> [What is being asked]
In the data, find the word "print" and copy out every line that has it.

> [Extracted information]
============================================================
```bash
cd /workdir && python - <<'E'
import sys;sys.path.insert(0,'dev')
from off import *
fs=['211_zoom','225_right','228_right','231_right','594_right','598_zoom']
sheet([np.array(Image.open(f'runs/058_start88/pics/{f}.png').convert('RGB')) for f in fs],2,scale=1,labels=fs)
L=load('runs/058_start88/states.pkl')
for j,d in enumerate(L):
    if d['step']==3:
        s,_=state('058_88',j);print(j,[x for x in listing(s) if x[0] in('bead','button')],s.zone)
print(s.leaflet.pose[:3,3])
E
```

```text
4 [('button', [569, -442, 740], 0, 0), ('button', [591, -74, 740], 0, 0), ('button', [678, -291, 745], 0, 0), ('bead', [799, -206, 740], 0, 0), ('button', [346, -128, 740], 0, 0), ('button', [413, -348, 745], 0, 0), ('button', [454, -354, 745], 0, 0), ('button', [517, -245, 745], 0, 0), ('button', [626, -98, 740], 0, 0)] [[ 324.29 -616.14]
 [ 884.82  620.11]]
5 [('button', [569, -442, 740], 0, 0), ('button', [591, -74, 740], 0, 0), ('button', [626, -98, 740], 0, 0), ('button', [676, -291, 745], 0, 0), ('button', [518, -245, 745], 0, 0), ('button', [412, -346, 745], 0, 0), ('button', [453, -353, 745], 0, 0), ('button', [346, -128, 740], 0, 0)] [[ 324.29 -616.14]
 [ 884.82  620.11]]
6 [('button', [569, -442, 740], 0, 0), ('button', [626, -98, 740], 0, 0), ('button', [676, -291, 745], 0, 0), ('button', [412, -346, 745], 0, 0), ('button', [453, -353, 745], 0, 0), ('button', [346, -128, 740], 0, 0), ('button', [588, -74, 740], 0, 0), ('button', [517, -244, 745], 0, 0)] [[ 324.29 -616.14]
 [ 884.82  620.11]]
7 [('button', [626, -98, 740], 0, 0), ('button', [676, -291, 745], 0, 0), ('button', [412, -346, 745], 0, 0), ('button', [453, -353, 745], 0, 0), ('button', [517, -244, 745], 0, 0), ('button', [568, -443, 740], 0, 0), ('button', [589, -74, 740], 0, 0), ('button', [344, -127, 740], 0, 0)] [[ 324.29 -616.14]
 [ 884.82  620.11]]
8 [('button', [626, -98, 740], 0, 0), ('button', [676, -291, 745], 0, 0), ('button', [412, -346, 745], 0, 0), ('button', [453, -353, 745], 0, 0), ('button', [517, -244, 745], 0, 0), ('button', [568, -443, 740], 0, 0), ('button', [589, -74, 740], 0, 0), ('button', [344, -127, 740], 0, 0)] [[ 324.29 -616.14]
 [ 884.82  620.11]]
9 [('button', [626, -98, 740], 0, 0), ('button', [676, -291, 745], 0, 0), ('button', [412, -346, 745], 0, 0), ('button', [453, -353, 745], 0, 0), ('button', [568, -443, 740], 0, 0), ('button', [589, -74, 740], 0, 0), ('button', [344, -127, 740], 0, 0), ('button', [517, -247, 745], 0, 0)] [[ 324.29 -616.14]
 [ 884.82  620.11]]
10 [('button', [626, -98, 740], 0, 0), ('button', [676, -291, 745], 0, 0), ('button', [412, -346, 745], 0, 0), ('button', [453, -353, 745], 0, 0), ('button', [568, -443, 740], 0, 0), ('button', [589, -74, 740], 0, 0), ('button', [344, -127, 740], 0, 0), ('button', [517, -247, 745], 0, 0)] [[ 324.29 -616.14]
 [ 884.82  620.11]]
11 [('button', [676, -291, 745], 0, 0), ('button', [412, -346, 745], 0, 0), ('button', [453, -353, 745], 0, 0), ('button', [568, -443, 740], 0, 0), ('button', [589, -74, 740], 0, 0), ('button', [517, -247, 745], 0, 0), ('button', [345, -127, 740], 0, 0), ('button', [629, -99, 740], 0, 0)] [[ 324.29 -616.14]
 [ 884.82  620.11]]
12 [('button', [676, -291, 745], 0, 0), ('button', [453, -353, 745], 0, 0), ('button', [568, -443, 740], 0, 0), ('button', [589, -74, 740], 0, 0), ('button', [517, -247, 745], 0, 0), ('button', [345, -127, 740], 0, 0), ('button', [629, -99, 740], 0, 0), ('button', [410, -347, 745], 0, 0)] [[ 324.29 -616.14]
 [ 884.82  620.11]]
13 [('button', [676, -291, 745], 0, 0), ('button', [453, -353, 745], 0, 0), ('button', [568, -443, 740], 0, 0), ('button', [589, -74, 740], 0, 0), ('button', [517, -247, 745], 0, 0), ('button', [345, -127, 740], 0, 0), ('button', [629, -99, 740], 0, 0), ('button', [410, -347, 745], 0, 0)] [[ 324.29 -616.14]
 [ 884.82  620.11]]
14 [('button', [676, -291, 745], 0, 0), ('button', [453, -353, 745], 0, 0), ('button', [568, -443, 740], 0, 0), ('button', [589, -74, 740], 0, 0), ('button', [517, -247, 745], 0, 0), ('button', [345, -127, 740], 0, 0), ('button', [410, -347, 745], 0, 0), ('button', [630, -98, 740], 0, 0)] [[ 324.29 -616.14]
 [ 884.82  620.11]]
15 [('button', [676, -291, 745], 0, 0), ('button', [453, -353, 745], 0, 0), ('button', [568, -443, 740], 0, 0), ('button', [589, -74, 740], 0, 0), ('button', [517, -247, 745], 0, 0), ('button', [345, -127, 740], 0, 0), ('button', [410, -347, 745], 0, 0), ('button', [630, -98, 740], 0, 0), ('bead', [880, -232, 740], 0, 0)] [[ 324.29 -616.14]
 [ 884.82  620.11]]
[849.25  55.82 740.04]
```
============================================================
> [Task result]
        s,_=state('058_88',j);print(j,[x for x in listing(s) if x[0] in('bead','button')],s.zone)
print(s.leaflet.pose[:3,3])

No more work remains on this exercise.